Viking Sunstone

23 Mar

 

Modern replica of a Viking ship. Source

The Viking sunstone has been mentioned in various Icelandic texts throughout the 13th-15th centuries. It is said to have assisted Vikings in navigation when the sun was below the horizon or covered during an overcast day. One of the texts is the “Rauðúlfs þáttr“, it specifically mentions an account where the sunstone was used to locate the sun in overcast skies. Here is a translation of part of the text (Source):

“The weather was thick and snowy as Sigurður had predicted. Then the king summoned Sigurður and Dagur (Rauðúlfur’s sons) to him. The king made people look out and they could nowhere see a clear sky. Then he asked Sigurður to tell where the sun was at that time. He gave a clear assertion. Then the king made them fetch the solar stone and held it up and saw where light radiated from the stone and thus directly verified Sigurður’ s prediction”

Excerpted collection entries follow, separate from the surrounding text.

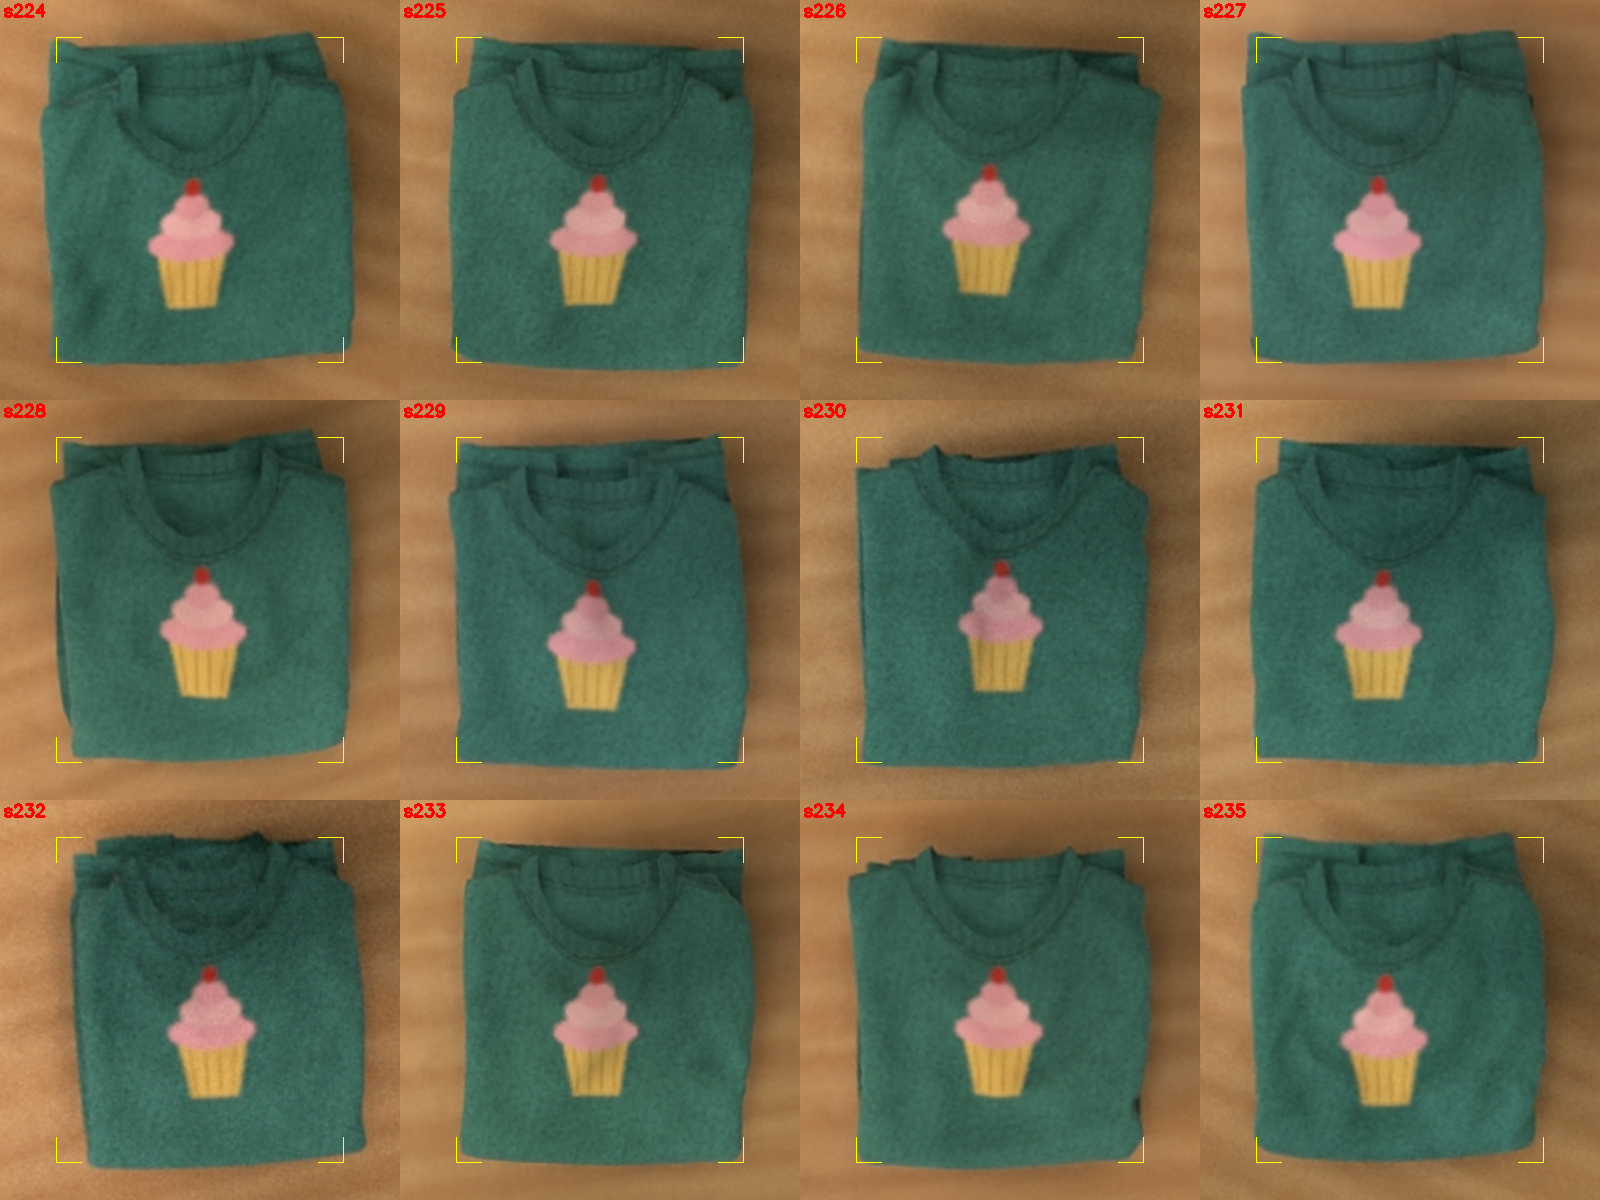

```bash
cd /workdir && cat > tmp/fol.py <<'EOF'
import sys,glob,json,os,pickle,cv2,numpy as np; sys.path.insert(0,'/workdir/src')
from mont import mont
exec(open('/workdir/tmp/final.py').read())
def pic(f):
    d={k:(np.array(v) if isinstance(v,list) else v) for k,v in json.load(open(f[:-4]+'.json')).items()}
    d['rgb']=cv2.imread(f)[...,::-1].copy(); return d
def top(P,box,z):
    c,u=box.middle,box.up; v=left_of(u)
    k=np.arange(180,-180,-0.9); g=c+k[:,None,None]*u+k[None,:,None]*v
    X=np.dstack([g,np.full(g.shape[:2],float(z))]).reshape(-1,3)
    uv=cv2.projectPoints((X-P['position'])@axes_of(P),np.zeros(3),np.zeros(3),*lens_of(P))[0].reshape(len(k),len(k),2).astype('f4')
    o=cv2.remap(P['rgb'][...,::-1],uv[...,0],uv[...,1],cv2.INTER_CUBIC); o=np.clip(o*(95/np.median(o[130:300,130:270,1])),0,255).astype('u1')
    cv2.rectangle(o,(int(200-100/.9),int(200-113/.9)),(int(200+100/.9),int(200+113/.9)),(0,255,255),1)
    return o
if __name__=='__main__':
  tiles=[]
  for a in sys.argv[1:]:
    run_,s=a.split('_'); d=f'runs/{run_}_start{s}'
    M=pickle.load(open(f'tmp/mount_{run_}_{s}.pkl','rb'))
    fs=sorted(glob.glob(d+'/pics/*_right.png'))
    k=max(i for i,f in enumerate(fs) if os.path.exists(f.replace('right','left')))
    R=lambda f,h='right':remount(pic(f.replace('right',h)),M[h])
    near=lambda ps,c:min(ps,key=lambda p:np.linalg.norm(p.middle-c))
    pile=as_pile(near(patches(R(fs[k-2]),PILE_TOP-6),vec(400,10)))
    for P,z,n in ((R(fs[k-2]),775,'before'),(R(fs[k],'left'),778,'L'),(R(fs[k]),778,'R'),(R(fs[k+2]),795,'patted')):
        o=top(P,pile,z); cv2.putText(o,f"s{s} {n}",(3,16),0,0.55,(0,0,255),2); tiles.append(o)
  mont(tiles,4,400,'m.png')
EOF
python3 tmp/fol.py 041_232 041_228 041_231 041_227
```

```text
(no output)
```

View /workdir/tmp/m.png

Recently, a crystal was discovered in an Elizabethan ship wreck, and is believed to be an original sunstone artifact. Chemical analysis has shown that the artifact is made from calcite; in the past, it has been suggested that this could possibly have been the mineral that the Viking sunstones were made from. The reason for this is that calcite has an optical property called ‘birefringence’. This means that the speed at which light travels through the mineral varies depending on the polarization and propagation direction of the incident light rays.

A calcite crystal showing the effect caused due to birefringence.

A calcite crystal showing the effect caused due to birefringence.

To explain this in more detail I will use an analogy. Imagine you are pushing a pram along a footpath (light travelling through air), to the right of the footpath there is a lot of sand (a material other than air, in this case calcite). If the right hand wheels of the pram were to go in to the sand, the pram would be pulled in the direction of the sand because the pram travels slower in sand. When this happens with light going from air to another material such as water or glass, it is called diffraction. The difference with calcite is that that change in speed depends on the angle that the light enters the crystal and also the polarization of the light waves.

This image shows how light rays polarized in different orientations diffract by different amounts. This is what causes the doubling effect seen in the picture above.

This image shows how light rays polarized in different orientations diffract by different amounts. This is what causes the doubling effect seen in the picture above.

So what does this have to do with calcite being the sunstone? If you were to hold a calcite crystal up to the horizon and rotate around, you would see the doubling effect occur at different angles from the sun due to the change in polarization of light entering the atmosphere. If you were facing the direction of the sun, the double image would begin to line up as the light would be all polarized in the same direction. This would allow you to know which direction you are travelling and therefore whether you were on the right path or not.

The sunstone had been thought of as just a legend for quite some time, but the recent discovery mentioned above adds much credibility to the mentions of this fascinating object in historical texts.